You don’t have to do this exercise if you don’t have the time, but I’d love to see some of you try this, even if only in part. Just writing the text and describing the potential piece, even if you don’t create it, is quite a lot.

Here is what I want you to do:

  • Create a “stanza” form (it doesn’t have to be verse, it can be a paragraph or one sentence, etc.) which has a visual element to it. For instance, your stanza could be a single line of exactly 40 spaces in Courier font. Or it could be a sentence in which the first letter of each line is in a much larger typeface. It doesn’t have to be a strict form, just something to give you a soft constraint. Your stanzas could also be anagrams – the photos on this site, for example, were made out of the phrases “Van Helsing” and “Man on Fire,” the last two movies to show at this theater. Other rules, such as rhyme or letter-based constraints (words have to be in alphabetical order), are good. Content-based rules, such as each stanza must contain a historical figure or a type of sport or something, are also interesting.
  • Write at least five verses in this stanza form (again, the “stanza” can be prose). You can write as many as you want, of course, but at least five.
  • Create a navigation system that moves the reader through these stanzas. It can be a simple button, but try to integrate the navigation into the piece. For instance, if the button is an image (or images), make it somehow link thematically or conceptually with the text. Navigation can also be replacing parts of the text with other parts – it doesn’t necessarily have to be like flipping pages in a book, it can be like moving pieces around a board, etc.

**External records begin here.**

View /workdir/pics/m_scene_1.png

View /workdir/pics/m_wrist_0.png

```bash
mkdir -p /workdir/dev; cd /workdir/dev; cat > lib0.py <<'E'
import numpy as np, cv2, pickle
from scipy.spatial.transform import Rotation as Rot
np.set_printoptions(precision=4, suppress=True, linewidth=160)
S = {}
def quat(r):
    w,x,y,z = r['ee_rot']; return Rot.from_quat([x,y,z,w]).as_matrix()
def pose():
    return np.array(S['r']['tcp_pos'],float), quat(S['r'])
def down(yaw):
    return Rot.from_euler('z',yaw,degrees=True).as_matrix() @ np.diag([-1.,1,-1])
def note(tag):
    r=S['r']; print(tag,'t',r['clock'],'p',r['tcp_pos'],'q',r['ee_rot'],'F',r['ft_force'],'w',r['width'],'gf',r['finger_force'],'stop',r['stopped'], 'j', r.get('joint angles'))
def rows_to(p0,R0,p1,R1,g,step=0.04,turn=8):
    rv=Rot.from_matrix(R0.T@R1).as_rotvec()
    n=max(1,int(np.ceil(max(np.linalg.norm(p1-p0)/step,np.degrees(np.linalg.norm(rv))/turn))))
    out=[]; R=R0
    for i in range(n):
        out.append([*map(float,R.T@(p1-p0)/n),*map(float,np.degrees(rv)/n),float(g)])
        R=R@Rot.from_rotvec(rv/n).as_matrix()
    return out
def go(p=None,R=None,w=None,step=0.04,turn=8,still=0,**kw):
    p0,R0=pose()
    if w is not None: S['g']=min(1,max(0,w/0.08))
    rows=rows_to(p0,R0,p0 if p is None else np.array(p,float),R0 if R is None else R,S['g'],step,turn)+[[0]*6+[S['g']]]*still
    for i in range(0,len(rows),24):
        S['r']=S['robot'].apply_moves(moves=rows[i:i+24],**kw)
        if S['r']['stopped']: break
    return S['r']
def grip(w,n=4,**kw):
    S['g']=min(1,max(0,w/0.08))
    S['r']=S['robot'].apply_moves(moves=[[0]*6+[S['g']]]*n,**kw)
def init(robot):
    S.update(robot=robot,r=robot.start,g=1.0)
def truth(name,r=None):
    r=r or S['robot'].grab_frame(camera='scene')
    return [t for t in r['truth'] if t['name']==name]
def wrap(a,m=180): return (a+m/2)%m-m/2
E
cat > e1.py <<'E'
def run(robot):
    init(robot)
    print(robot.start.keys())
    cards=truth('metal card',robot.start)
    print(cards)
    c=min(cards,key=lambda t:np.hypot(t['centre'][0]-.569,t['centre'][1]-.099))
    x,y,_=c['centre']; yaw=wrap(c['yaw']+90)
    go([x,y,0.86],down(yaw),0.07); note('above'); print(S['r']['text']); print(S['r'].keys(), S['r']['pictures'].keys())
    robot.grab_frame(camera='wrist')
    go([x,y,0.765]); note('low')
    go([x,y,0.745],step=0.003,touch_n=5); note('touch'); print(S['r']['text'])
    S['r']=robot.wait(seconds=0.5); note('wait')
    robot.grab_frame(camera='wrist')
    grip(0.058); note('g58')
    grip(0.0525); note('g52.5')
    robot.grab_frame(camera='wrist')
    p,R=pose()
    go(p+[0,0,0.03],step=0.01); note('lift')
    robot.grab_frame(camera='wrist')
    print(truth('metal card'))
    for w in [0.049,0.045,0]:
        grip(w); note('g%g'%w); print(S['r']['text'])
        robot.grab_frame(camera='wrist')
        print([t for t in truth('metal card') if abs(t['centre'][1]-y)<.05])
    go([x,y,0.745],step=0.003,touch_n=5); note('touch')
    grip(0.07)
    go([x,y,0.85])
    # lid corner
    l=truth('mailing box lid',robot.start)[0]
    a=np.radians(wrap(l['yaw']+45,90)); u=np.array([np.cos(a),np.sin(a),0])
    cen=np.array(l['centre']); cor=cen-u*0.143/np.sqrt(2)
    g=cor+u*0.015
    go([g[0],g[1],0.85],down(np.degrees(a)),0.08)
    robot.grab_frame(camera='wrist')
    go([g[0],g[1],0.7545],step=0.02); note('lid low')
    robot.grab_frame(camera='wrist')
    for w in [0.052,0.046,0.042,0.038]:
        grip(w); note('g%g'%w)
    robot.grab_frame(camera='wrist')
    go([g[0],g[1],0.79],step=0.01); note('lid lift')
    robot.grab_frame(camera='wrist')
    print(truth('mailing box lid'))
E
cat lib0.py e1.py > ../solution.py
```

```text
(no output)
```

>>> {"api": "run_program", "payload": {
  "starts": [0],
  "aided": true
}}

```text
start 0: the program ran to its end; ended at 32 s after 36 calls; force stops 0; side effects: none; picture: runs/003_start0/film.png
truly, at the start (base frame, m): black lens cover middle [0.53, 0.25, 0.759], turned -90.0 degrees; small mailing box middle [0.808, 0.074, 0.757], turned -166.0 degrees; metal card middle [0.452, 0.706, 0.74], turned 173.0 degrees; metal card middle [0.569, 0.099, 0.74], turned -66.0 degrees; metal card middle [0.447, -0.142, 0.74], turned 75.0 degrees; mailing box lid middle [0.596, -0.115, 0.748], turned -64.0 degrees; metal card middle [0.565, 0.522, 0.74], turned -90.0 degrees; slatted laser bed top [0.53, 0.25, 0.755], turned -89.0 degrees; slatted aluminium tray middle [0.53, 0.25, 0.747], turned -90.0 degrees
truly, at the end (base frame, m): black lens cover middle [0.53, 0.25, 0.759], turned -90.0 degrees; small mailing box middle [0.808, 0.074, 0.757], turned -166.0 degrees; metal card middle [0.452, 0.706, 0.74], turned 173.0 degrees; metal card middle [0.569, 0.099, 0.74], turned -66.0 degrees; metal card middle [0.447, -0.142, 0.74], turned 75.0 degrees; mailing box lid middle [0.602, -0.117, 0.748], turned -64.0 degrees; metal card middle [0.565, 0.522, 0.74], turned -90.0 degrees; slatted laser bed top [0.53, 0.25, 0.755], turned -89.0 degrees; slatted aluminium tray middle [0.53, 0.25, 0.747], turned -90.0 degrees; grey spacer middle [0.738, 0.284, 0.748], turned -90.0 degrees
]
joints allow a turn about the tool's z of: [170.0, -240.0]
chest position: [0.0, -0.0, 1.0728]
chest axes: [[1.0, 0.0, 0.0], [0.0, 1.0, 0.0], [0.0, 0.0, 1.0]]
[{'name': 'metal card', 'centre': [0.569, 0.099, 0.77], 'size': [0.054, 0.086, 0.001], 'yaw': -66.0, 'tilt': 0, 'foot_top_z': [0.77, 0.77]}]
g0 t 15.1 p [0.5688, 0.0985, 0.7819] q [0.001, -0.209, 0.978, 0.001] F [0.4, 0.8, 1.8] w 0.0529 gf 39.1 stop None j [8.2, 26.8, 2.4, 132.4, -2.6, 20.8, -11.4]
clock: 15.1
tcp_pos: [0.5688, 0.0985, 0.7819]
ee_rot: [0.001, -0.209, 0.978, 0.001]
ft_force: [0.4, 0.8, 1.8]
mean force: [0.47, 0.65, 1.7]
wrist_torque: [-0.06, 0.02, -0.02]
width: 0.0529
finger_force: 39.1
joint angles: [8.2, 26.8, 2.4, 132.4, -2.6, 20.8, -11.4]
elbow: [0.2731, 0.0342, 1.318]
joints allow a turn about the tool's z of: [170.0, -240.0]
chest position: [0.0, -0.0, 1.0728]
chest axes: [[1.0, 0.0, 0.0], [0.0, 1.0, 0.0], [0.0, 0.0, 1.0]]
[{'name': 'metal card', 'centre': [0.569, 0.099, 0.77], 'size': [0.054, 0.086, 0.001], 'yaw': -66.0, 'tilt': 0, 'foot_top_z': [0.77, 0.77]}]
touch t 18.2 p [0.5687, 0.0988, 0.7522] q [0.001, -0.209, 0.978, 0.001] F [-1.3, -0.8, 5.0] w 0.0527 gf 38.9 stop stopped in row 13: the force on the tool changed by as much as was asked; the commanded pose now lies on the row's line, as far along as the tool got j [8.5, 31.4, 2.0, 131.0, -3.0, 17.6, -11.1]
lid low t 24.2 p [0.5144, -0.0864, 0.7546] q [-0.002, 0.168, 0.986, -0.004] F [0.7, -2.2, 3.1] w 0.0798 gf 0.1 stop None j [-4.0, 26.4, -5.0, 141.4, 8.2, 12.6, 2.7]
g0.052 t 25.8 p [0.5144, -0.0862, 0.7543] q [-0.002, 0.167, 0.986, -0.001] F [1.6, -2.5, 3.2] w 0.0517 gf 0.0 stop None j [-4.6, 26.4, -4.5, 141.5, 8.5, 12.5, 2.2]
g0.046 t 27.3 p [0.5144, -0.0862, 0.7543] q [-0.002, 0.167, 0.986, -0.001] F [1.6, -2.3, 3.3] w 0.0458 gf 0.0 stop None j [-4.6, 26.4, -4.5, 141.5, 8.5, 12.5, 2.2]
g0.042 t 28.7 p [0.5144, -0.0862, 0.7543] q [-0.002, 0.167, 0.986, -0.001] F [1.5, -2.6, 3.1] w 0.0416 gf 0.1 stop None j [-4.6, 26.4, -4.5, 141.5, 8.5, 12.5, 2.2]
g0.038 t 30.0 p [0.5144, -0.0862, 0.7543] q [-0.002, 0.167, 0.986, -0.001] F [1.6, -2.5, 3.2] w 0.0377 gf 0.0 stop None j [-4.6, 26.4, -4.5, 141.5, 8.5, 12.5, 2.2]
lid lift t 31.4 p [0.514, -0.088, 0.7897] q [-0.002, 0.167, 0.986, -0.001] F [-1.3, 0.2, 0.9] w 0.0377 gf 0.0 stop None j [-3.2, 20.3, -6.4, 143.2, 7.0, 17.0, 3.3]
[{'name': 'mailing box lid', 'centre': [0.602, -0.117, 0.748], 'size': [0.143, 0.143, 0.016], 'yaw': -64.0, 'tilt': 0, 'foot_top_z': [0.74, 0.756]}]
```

That’s it! Audio components are optional, but if you want to give that a shot, feel free. But they should be integrated into the final concept of the piece as well. If you have any questions about this let me know.

Here is something that I did for Eunoia that relates to this exercise. I took the “e” chapter and created a little reader for it. Rolling over the buttons causes each paragraph to fade into the next; clicking on the dot sends the paragraph into fits (you can hit “reset” to bring them back).